Drácula es un monstruo con forma de humano cuyo propósito de vida es alimentarse de la sangre de otros y esparcir su maldición en el mundo, todo para perpetuar su existencia. Si esto se reinterpreta desde una perspectiva reduccionista, el propósito de la existencia del vampiro es alimentarse, sobrevivir y reproducirse; Drácula es un hombre que se abandonó a las pulsiones básicas de un ser vivo y le dio la espalda a sus cualidades humanas, él es un reflejo de los aspectos más salvajes que son inherentes a nuestra naturaleza como animales, los cuales luchamos por dominar y, en algunos casos, suprimir, en pos de alcanzar el más completo desarrollo humano y la convivencia pacífica y civilizada con nuestros semejantes. La irrupción del conde en el mundo civilizado genera caos  y desastres puesto que se creía que esa etapa salvaje del humano ya había sido purgada y el horror se genera cuando se presencia la brutalidad que nos recuerda que eso siempre estará latente en nuestras vidas.

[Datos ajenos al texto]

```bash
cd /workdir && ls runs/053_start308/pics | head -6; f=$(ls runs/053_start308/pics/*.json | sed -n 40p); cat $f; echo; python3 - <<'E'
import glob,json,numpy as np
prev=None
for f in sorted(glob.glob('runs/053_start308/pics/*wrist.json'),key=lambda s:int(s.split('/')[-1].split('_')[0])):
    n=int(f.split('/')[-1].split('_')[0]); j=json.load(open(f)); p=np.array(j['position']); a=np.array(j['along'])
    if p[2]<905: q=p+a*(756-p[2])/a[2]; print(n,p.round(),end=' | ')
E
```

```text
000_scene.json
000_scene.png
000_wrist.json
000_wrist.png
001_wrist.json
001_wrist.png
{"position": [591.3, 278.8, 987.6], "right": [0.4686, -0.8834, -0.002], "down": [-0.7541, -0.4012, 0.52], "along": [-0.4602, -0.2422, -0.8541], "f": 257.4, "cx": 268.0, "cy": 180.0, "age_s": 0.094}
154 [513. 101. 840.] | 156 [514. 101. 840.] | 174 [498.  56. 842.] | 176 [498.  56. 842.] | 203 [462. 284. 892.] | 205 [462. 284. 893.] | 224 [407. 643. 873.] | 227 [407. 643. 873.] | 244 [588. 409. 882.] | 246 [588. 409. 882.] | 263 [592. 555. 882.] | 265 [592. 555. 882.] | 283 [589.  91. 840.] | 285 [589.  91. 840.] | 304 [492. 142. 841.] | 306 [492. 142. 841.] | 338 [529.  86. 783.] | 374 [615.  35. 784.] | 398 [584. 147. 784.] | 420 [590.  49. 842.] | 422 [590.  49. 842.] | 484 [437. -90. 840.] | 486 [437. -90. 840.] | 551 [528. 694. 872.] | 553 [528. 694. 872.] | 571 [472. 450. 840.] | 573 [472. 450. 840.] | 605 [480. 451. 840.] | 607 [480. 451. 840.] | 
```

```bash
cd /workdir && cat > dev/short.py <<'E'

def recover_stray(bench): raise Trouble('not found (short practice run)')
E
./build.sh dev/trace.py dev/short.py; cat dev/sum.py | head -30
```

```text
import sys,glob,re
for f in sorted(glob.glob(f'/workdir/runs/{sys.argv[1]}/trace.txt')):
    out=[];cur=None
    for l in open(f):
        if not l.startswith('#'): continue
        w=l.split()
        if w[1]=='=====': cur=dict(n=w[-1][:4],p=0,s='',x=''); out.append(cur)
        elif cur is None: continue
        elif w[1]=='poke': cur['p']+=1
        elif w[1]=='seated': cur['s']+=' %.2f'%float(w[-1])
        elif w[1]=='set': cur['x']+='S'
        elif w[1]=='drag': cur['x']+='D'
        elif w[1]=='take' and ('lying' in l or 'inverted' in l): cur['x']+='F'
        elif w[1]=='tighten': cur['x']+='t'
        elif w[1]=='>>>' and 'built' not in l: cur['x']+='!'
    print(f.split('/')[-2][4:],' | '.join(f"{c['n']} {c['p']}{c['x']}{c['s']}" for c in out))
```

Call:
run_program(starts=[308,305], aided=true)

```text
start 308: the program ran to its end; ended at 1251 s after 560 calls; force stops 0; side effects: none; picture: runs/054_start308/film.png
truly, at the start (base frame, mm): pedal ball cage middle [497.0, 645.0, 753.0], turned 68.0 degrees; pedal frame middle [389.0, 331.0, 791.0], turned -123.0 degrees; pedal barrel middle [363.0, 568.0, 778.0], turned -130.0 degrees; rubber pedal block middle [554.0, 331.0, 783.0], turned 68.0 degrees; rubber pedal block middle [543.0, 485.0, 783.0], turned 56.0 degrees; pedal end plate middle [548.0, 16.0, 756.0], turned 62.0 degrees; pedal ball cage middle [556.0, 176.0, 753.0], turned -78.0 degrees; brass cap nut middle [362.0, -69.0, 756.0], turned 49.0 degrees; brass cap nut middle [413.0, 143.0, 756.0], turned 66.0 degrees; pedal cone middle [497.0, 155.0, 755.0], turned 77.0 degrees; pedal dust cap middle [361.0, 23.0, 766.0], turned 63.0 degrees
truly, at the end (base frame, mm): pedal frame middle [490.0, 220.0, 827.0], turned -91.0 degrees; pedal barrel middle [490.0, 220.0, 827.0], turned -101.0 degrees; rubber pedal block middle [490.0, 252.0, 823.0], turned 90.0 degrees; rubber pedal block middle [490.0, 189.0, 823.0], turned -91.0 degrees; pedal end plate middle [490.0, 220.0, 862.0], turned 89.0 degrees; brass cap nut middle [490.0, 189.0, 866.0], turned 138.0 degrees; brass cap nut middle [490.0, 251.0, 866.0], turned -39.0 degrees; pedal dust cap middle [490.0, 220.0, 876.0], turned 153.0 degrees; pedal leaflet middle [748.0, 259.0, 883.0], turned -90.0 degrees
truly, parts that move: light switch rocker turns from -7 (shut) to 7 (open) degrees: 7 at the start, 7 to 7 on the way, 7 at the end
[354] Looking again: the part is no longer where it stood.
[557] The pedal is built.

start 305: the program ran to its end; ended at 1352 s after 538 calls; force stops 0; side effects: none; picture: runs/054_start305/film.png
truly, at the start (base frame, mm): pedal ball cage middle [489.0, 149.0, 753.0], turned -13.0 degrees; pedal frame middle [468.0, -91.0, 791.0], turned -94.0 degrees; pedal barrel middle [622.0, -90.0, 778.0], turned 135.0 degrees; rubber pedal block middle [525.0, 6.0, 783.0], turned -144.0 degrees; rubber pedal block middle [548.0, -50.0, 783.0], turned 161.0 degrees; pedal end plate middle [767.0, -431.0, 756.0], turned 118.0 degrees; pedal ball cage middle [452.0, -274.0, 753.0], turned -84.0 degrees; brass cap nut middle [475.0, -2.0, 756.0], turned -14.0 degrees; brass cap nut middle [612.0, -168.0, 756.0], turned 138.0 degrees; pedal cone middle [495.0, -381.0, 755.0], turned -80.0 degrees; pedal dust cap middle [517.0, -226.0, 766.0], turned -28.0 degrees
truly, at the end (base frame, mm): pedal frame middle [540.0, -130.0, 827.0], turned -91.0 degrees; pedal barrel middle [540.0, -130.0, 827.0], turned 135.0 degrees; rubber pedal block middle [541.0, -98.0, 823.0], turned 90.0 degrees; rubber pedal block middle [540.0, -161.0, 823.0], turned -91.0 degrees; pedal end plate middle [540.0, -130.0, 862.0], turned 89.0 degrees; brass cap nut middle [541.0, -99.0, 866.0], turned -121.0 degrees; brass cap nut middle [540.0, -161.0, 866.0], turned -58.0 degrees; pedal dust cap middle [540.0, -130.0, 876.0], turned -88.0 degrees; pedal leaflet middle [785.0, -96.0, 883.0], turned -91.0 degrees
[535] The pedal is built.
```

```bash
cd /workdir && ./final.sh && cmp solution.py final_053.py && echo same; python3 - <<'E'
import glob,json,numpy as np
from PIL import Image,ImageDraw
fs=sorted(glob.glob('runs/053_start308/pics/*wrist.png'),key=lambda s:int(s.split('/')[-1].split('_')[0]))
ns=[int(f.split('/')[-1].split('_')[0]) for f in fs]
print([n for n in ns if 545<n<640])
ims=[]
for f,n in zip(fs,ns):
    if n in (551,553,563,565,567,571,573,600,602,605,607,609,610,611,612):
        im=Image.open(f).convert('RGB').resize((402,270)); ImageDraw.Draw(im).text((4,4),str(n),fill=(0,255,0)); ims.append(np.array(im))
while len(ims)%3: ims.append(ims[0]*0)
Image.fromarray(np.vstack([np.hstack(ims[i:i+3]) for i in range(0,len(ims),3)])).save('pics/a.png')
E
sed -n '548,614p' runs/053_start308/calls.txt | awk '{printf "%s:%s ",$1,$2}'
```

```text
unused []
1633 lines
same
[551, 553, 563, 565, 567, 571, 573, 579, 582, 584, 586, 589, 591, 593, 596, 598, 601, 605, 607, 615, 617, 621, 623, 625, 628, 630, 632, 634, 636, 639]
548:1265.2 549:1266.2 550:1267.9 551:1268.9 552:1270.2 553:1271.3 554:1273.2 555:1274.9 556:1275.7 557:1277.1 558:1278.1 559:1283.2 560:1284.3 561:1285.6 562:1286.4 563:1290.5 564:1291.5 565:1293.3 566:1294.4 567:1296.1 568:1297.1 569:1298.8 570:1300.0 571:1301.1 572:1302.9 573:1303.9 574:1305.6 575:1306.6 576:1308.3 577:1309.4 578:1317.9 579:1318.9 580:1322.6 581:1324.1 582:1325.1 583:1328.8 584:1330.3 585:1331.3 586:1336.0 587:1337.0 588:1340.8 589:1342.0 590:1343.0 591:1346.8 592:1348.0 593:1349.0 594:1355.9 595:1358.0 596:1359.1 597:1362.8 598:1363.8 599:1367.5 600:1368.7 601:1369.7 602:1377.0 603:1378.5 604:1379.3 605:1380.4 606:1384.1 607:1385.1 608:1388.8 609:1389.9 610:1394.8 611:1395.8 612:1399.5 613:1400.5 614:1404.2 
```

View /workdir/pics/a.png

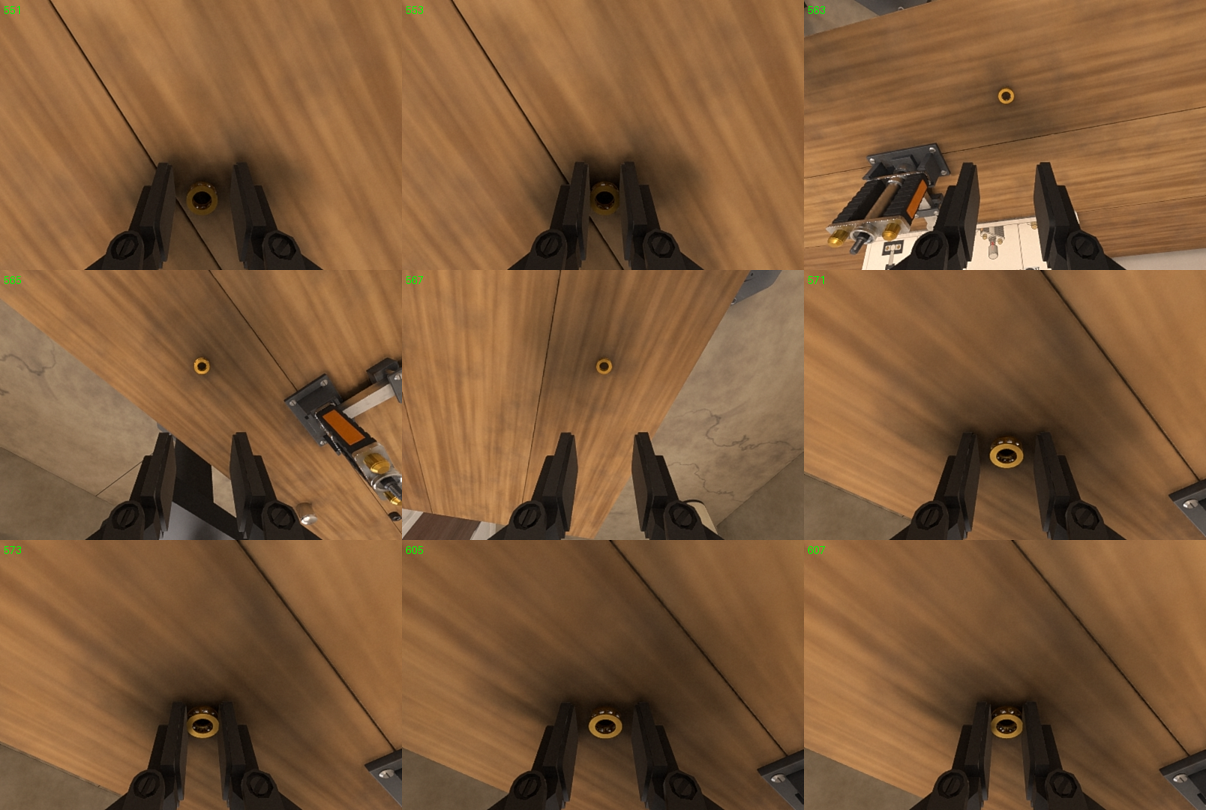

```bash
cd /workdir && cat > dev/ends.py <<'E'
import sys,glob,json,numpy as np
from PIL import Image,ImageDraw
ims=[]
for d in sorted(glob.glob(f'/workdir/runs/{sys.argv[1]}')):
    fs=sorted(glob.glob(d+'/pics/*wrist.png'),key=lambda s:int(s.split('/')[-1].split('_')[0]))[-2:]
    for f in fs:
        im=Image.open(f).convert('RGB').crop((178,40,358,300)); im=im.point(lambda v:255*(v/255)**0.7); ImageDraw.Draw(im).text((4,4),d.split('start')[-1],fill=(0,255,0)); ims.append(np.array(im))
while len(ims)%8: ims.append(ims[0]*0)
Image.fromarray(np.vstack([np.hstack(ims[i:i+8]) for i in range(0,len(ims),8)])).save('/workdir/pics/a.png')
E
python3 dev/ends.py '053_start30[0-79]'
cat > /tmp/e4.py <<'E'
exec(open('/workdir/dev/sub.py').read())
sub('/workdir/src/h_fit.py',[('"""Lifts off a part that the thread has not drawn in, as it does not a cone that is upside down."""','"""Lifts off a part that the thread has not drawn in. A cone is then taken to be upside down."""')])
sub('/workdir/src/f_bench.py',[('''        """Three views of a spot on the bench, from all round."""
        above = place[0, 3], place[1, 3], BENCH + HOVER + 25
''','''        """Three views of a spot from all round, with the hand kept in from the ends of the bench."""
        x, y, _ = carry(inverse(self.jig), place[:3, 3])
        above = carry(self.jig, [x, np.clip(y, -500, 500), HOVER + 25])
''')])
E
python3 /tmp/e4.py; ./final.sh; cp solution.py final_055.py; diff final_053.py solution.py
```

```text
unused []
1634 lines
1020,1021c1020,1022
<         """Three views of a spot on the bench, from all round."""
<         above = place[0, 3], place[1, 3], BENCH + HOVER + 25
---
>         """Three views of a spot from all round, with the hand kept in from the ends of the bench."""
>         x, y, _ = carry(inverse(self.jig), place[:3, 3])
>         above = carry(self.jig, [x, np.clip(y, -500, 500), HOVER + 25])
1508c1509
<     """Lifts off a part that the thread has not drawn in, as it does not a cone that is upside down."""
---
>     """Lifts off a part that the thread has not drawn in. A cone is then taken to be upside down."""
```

La amenaza de la enfermedad

Los avances en la ciencia de finales del siglo XIX se dieron a pasos agigantados y sentaron las bases para la rápida sucesión de hitos del conocimiento de nuestra época. La medicina se vio particularmente beneficiada del entendimiento más profundo y certero acerca de la patogenia de las enfermedades y sus tratamientos, los descubrimientos de Koch y Pasteur, por nombrar algunos, revolucionaron la práctica médica y la llevaron al siglo XX. El hecho de que la maldición vampírica sea transmitida por mordedura e ingesta de sangre y Drácula posea la capacidad para adoptar diversas formas, hace alusión al principio microbiológico de agentes causales de enfermedad, así como a los avances en el estudio microscópico de los tejidos corporales de los seres vivos y a la identificación de portadores animales de infecciones. El miedo al vampirismo es el miedo al contagio, a la enfermedad recién descubierta, a la falta de higiene y a la carencia de asepsia y antisepsia. En un mundo que anhela la pulcritud, la suciedad y podredumbre de una nueva enfermedad, en la que se involucran fluidos corporales y contacto físico directo, es horrorosa e intolerable.

«Drácula» fue, sigue y seguirá siendo un fenómeno sociocultural y un ícono de la cultura popular, pero también es reflejo del Zeitgeist, el espíritu de los tiempos, de la transición del siglo XIX al XX, es una fotografía narrada de la Europa de aquella época, de sus aspiraciones, esperanzas, temores, héroes y monstruos, la cual podemos vislumbrar con claridad cada vez que la luna llena brilla y las criaturas ocultas en la noche nos acechan y nos recuerdan por qué le tememos a la oscuridad.